IV. AI and Integration
The Jitterbit report ends with a truly eye-popping finding about the converges of AI and integration – what Jitterbit execs call ‘infusing’ AI into business processes, apps and analytics.
4 out 5 companies are currently using or plan to infuse artificial intelligence into their processes.
Companies believe that predictive analytics is the type of intelligence that would benefit them most by almost two-fold over other results. Even so, nearly half responded that they believed they would gain additional value from chatbots, virtual assistants and sentiment analysis. In the new global economy, it is perhaps not surprising that 1 in 3 suggested both written and verbal language translation would help them enter and support markets around the world.
“What really stuck out for us was that 4 out of 5 companies were currently leveraging AI -- or planning to this year,” Oxenburgh said. In specific, 35 percent of respondents now infuse AI into business processes and another 43 percent plan to do so in the next year, he told IDN.
The number one sector was predictive analytics, he added. That said, chatbot, virtual assistants and even sentiment analysis also showed up on respondents’ radar as targets for AI, he added.
“We're starting a big push to work with AI vendors and to explain to them how they can use integration to infuse their version of AI into business processes behind the scenes,” Pell added. Integration is going to prove important to AI adoption, he said, “because people don't want to learn another 50 tools. But, they do want the goodness that you can have from AI [and AI tooling].”

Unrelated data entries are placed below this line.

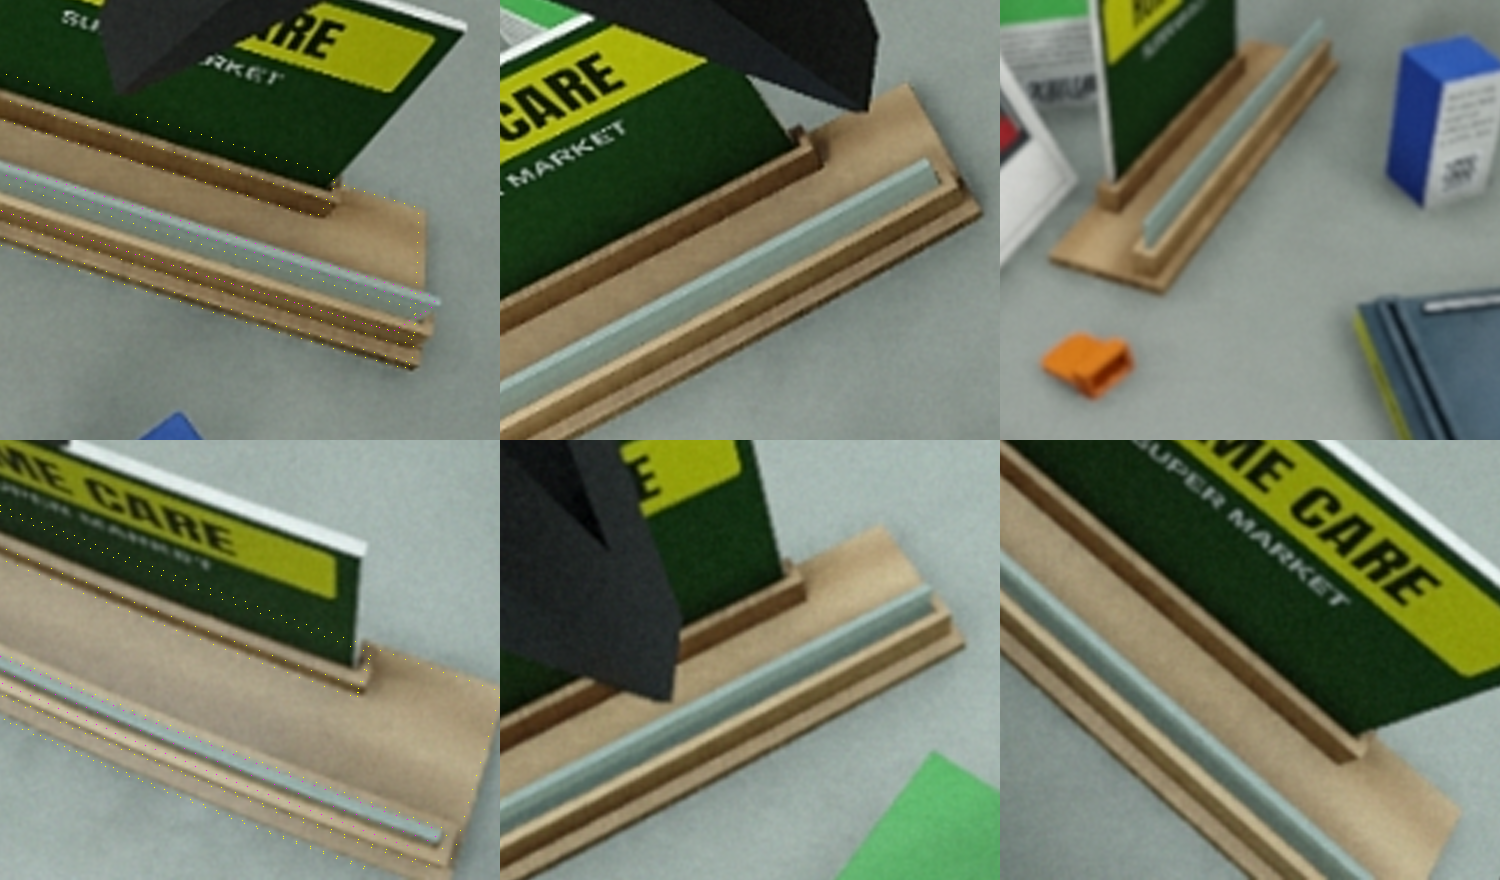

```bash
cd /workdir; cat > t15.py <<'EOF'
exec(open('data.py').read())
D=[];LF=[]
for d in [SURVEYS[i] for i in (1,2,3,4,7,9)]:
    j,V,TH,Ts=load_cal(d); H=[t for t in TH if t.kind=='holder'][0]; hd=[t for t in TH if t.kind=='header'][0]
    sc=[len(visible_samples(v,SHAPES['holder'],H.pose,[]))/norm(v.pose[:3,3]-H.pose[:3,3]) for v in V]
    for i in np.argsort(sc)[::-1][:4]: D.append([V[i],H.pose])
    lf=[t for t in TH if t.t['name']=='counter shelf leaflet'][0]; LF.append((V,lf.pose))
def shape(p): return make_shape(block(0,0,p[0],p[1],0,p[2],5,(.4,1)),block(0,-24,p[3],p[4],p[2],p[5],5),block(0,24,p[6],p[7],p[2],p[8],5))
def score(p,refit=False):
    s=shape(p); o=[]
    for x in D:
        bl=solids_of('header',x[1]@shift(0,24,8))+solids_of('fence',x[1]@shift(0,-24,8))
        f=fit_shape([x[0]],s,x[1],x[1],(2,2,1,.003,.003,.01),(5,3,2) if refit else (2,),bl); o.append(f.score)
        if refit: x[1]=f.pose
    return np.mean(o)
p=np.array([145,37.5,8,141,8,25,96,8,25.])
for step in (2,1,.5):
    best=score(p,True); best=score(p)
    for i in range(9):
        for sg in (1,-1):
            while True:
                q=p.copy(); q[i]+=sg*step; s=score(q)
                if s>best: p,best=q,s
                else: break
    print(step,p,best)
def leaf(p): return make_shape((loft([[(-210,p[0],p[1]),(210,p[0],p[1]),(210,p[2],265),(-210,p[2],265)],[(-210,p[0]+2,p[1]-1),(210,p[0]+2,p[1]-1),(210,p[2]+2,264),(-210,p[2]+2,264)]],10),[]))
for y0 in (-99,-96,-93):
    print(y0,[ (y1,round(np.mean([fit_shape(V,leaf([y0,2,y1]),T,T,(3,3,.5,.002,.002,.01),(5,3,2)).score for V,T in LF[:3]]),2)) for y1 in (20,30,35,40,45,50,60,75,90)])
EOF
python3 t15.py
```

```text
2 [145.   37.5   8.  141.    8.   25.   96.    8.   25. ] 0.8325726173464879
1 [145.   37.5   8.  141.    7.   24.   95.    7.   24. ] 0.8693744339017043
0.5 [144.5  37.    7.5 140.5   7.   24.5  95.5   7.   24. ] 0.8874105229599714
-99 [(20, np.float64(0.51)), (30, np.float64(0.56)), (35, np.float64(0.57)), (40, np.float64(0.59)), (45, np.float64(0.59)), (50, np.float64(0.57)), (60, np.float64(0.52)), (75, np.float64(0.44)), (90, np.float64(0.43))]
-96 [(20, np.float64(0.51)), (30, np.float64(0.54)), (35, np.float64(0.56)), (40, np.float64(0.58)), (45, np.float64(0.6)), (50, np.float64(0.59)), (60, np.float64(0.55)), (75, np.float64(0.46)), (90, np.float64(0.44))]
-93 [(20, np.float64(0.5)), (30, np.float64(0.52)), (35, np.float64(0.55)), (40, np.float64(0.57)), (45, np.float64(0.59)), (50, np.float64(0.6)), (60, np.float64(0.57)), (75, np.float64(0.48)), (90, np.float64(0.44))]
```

This connection between and AI may not be obvious to most companies looking to adopt AI or machine learning – but the awakening is coming.
“The people who spend the most time thinking about AI at a deep level understand that delivering AI value quickly will turn out to be an integration problem. That’s because AI will not be stand-alone, AI will be fused into their important systems, whether it be Salesforce, HubSpot, Marketo to make these systems more intelligent,” Peel noted.
In fact, there’s recent research to support Peel’s observation.
He cited a recent Gartner study on machine learning asked some 700 IT professionals what they expect to focus on. Integration was one of the top ranked items. “Integration ranked almost double over the time people expect to spend on design or consulting. That’s exciting,” Peel said.